Thanks so much for the reply ... unfortunately it doesn't really answer my question. All my bias skirt patterns instruct you to hang the skirt (before doing the waistband, hem etc.) ... and I undertstand why. BUT none of my bias DRESS patterns ever instruct you to hang the pieces .. was just wondering why you would hang the skirts and not the dresses .. since they are both on the bias ???
Your instincts are correct. The ways of pattern mfgs. are strange, indeed. If most of your garment, dress or skirt, is bias, hang it. If you think it will put too much stress on the bodice, then hang it in such a way that only the skirt can hang (use clothespins). Back when sewing was mostly Rules not Fun, every garment hung 24 hours before hemming.
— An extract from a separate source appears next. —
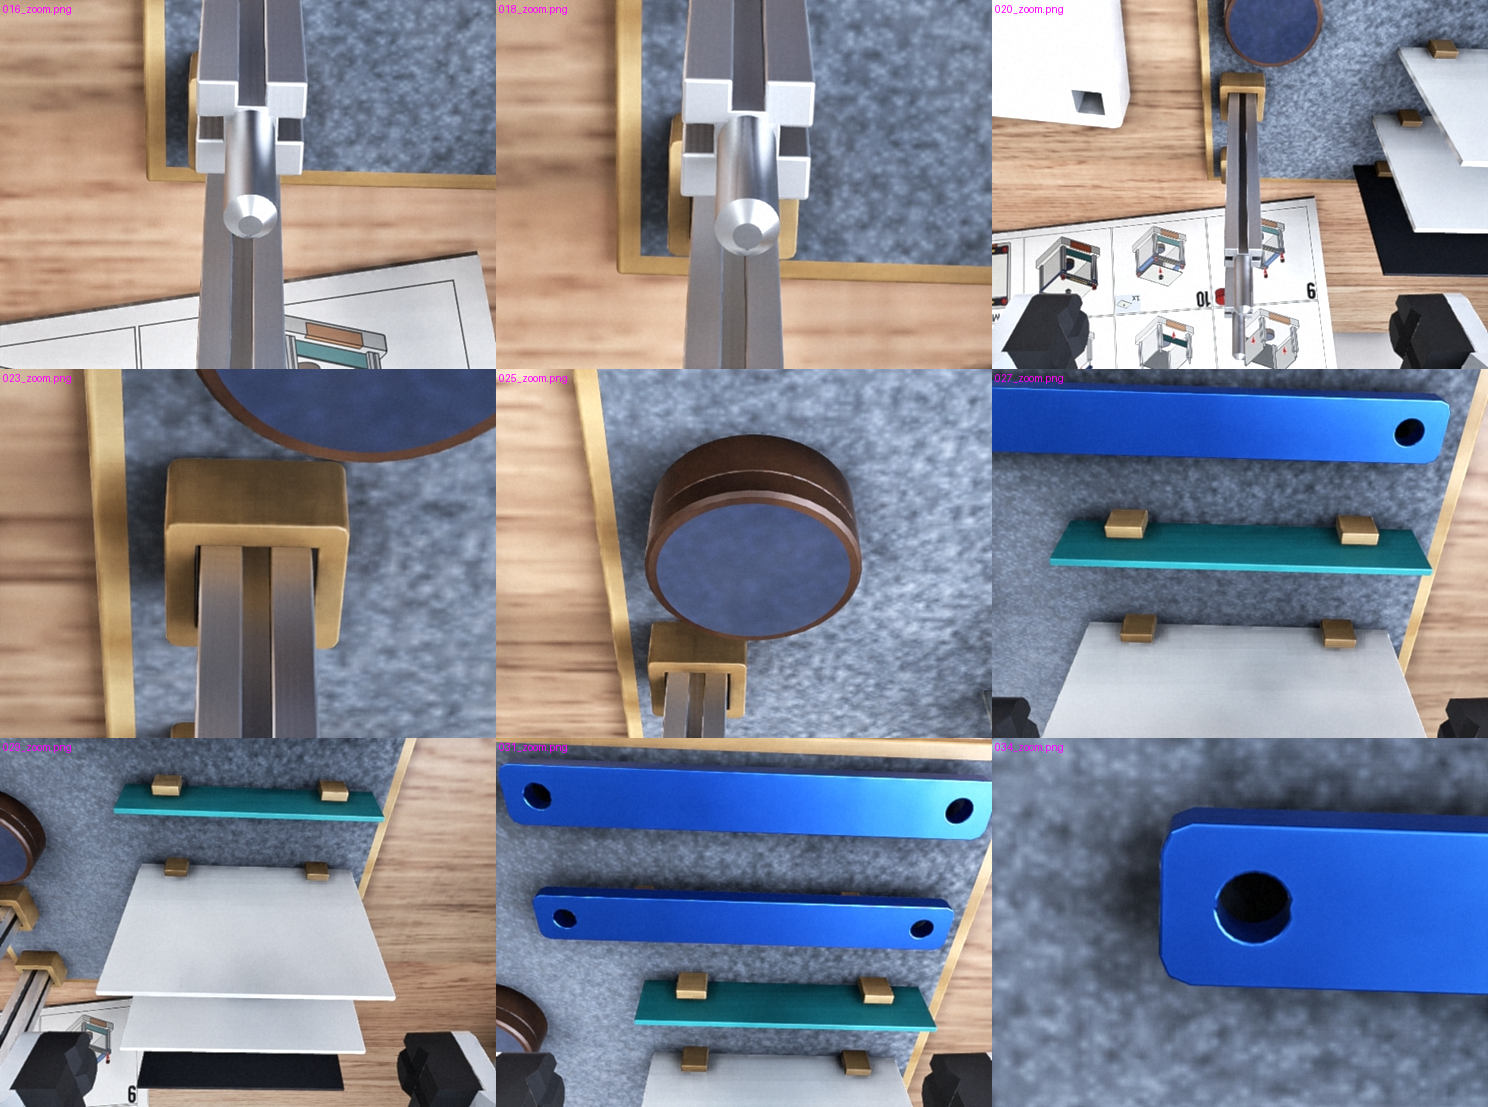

When you come to think of it, almost all skirts have part of the hem that is bias. God bless you Galey
Thanks ... I figured as much and just thought it was a little odd! I will try your suggestion and hang the dress pieces from about the skirt area down.
you are right . Vionnet used to hang her bias fabric with little weights on the . They look like table cloth weights and the let them stretch before she cut out her pattern pieces.
Glad you mentioned Madame Vionnet, as she was the first modern couture designer and was a master of bias, as I'm sure you know. I am the proud owner of the book about her with all its patterns (not cheap but worth it); I would assume if one is a student of bias, one would want to study her patterns. Also, I think Threads has several articles about and by Charles Kleibacker, who is known for his bias designing; let me know if I am wrong on this......
However, I haven't mastered bias sewing and designing myself and with traveling in an RV for long periods of time, don't have the opportunity to take sewing classes, so I get most of my information from "sewing" and fitting books, which I collect.
I also watch Project Runway and wonder about the pattern drafting books that were mentioned on the program that got the one designer dismissed; can someone tell me about the authors and/or methods in the books? I drafted a pattern one time, and it was all mathematical and not very interesting, to me.
Thanx so much, ixs
Madaline Vionnets book was recently reprinted and its only about $75.00.
Chalres Kleibacker is a doll, he is one of the nicest men I have met! but go to his web site, he has a great tutorial on a bias cut skirt
http://www.fashionschool.kent.edu/kleibacker/techniques/AAINDEX.htm
you have to do this in internet explorer as it doesn't work in Mozilla!Basic pattern drafting is very mathematical, but once you get past the basics, it becomes very much an art form and a lot of fun!
Thanks for the info, will look into it.
You might want to look at Marcy Tilton's bias articles in Threads mag (probably some on the website here). In one of the classes I took from her, she said that even after you get the bias stretched out enough to hem it fairly evenly, bias will keep on growing to some extent. She suggested not hanging ANY finished bias garment for that reason: It will get slightly longer and narrower each time it's vertical.Actually, her bias articles are interesting and useful in many ways. She employs a press-and-stretch technique on the bias pieces, right after they are cut out, that removes a lot of the stretch, making the end result much more predictable.
Thank you ... I will look them up. I love the look of bias garments and would like to try and master it!